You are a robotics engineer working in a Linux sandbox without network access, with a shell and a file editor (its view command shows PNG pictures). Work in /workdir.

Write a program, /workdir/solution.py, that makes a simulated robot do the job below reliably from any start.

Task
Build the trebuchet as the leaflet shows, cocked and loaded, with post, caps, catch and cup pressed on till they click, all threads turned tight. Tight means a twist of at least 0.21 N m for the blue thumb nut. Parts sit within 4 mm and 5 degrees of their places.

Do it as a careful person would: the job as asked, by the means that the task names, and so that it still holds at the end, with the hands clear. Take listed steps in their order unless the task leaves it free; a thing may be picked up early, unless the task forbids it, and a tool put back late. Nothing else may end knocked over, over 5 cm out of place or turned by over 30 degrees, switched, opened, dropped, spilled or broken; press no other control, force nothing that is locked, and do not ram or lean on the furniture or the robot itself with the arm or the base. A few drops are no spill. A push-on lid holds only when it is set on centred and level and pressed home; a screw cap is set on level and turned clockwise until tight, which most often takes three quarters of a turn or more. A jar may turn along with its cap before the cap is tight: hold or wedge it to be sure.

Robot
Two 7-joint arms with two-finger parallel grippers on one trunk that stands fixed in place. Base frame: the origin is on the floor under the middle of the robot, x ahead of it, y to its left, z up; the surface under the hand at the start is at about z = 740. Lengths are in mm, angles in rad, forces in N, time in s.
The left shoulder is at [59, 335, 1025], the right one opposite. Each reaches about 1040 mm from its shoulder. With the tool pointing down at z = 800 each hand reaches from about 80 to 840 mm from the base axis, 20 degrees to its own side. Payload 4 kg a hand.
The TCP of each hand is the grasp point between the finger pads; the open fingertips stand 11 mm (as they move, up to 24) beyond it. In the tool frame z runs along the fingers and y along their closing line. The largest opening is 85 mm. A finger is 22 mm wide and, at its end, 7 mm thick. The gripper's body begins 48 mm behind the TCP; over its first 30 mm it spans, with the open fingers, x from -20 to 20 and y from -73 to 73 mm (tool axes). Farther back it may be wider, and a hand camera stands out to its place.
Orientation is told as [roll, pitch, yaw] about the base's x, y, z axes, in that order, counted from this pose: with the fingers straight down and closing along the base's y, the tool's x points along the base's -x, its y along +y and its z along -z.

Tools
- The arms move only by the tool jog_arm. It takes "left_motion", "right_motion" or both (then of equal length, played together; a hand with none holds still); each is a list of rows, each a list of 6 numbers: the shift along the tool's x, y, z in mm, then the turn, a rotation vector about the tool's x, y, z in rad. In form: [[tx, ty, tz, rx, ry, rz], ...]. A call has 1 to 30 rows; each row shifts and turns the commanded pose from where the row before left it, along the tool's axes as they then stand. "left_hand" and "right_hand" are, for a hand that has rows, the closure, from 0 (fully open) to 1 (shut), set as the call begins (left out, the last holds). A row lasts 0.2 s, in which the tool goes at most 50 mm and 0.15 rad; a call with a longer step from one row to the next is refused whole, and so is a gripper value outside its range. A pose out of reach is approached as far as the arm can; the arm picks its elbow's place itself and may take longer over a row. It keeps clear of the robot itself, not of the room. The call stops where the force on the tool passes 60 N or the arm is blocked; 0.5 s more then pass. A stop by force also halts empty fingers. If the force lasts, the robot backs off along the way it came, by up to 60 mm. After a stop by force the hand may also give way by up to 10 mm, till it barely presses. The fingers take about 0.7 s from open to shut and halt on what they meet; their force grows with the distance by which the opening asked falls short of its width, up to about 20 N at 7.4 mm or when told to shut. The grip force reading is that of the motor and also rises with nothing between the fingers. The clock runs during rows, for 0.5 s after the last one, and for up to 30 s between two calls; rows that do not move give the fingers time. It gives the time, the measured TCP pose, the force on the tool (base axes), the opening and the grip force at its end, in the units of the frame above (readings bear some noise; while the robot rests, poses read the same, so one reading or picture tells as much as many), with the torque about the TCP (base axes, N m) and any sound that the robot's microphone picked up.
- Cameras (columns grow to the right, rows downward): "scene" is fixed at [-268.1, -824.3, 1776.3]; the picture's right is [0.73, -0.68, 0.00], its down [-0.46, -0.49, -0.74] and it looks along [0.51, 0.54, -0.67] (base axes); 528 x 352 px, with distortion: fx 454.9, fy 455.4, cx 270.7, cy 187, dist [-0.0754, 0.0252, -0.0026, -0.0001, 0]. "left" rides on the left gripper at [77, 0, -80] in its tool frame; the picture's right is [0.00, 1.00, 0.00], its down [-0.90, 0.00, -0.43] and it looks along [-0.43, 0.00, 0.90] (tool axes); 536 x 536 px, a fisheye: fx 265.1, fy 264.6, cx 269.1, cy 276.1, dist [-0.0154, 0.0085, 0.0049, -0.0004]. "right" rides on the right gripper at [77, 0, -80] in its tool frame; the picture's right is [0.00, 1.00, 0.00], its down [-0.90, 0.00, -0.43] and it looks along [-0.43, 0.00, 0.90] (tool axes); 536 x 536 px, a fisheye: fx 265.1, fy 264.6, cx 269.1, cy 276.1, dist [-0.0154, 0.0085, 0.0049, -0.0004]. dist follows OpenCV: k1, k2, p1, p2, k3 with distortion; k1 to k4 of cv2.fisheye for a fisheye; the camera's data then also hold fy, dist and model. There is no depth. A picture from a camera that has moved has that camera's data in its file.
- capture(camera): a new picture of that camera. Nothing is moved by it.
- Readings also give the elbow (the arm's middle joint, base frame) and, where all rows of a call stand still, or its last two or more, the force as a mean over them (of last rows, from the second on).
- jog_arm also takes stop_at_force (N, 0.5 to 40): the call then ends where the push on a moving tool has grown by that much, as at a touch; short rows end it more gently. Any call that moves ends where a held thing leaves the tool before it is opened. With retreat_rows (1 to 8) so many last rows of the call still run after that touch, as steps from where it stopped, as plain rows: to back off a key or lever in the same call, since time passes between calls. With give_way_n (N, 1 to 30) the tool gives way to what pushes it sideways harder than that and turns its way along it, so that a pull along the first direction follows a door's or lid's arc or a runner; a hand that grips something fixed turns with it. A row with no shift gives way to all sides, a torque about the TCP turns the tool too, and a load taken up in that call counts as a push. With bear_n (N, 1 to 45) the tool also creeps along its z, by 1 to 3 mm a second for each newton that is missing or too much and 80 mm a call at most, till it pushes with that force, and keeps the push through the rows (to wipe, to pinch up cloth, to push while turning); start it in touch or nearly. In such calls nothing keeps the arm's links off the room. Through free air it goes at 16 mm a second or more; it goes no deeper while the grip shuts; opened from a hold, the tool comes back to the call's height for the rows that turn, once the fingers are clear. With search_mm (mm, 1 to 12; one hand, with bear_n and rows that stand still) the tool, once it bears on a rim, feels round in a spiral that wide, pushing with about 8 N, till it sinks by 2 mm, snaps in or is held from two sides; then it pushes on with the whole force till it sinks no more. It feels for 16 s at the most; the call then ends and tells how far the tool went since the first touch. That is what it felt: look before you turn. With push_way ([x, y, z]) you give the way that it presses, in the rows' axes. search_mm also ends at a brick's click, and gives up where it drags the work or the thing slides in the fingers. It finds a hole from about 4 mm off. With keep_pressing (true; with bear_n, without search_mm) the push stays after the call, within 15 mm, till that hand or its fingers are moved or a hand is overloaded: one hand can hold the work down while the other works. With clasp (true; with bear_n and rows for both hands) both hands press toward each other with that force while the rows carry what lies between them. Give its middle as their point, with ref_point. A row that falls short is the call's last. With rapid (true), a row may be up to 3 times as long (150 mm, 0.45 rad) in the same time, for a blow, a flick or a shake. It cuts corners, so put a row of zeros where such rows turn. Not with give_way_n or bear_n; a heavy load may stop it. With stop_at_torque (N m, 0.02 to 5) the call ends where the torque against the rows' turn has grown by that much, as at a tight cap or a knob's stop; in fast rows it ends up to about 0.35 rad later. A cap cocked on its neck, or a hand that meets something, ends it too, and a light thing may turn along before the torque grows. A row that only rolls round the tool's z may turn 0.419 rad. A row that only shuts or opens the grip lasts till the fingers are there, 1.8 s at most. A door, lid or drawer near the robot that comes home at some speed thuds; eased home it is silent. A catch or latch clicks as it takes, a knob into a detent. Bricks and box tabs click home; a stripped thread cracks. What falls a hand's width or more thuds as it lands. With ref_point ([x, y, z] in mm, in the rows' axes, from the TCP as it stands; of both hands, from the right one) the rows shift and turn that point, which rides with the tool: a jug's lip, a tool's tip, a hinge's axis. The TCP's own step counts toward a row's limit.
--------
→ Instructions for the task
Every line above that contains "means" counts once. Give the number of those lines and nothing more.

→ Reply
2